“Gemma Geier zählen”

Matrei/Mittersill/Großkirchheim (OTS) – Dieses Jahr finden die internationalen Bartgeierbeobachtungstage von 7. bis 15. Oktober statt. Der Nationalpark Hohe Tauern ruft zur Mitarbeit bei den Bartgeierzähltagen auf und hofft, dass viele Freiwillige Bartgeierbeobachtungen beim Greifvogelteam melden. Zentraler Zähltag ist der Samstag, 7. Oktober 2017.

100 Jahre nach ihrer Ausrottung startete 1986 mit den ersten Freilassungen von Junggeiern im Nationalpark Hohe Tauern das inzwischen wohl erfolgreichste Artenschutzprojekt Europas. Heute leben wieder gut 240 der großen Aasfresser in den Alpen. Alleine 2017 sind alpenweit im Freiland 28 Junggeier erfolgreich ausgeflogen – dies ist ein neuer Rekord in den Alpen. In den Ostalpen und in den Seealpen gab es 2017 leider nur eine erfolgreiche Brut. Es gibt aber Hoffnung auf mehr Nachwuchs 2018, denn die drei bestehenden Brutpaare im Nationalpark Hohe Tauern haben bereits mit dem Horstbau begonnen. Erfreulich ist auch, dass sich die Bildung von insgesamt neun Brutpaaren in den Ostalpen abzeichnet.

 

Alpenweite Zählung

Sollten Sie einen Bartgeier beobachten, melden Sie dies bitte an das Bartgeier Team. Wichtig ist, sich Datum, Bergname/Ort und Dauer der Sichtung zu notieren. Auch die Anzahl und mögliche erkennbare Zeichen am Vogel (Färbung Kopf/Brust, Verhalten, eventuell erkennbare Markierungen) sind wichtig. Optimalerweise haben die Beobachter eine Kamera mit und können ein Foto machen.

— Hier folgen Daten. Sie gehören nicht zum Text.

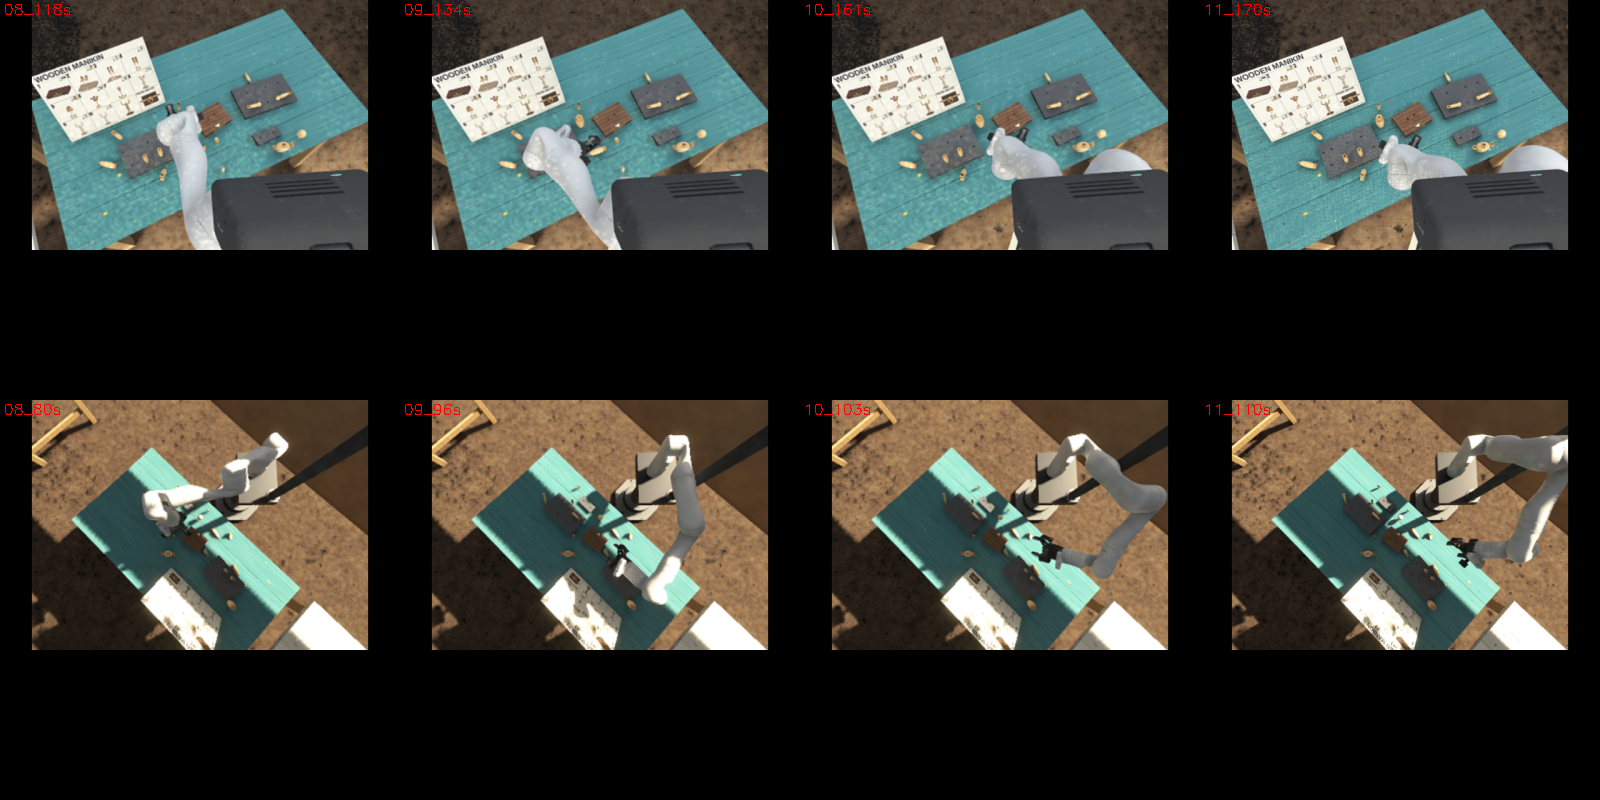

Sie erreichen die Zuständigen unter Tel.: 0664/8203055,  gunther.gressmann@tirol.gv.at oder beobachtung@gmx.net, bzw. Tel.: 0664/3436293, ferdinand.lainer@salzburg.gv.at.

Unter http://www.bartgeier.ch finden sie außerdem ein Onlinemeldeformular. Der Nationalpark Hohe Tauern bedankt sich im Voraus bei allen ehrenamtlichen Beobachtern für ihre Mitarbeit!

 

Langstreckenflieger

Bartgeier zählen mit einer Spannweite von fast drei Metern zu den größten Vögeln Europas. Sie sind sehr mobil und legen auf ihren Wanderungen durch die Alpen hunderte Kilometer am Tag zurück. Deshalb ist man auf die Mithilfe vieler Beobachter angewiesen, um den Bartgeierbestand möglichst genau erfassen zu können.  Der Nationalpark Hohe Tauern hat seit Anfang an bei den jährlichen internationalen Bartgeierzähltagen aktiv mitgewirkt. Jedes Jahr beteiligen sich über den Alpenbogen verteilt hunderte Freiwillige an dieser gemeinsamen Zählaktion. Die internationalen Zähltage finden dieses Jahr zum 12. Mal terminlich abgestimmt über den ganzen Alpenbogen und im französichen Zentralmassiv statt. Dank vieler freiwilliger Helfer konnten in den beiden letzten Jahren zwischen 61 %  – 73 % des im wissenschaftlichen Modell berechneten Bartgeierbestandes in den Alpen beobachtet und somit ein guter Überblick über die Bartgeierpopulation und deren Verteilung in den Alpen gewonnen werden.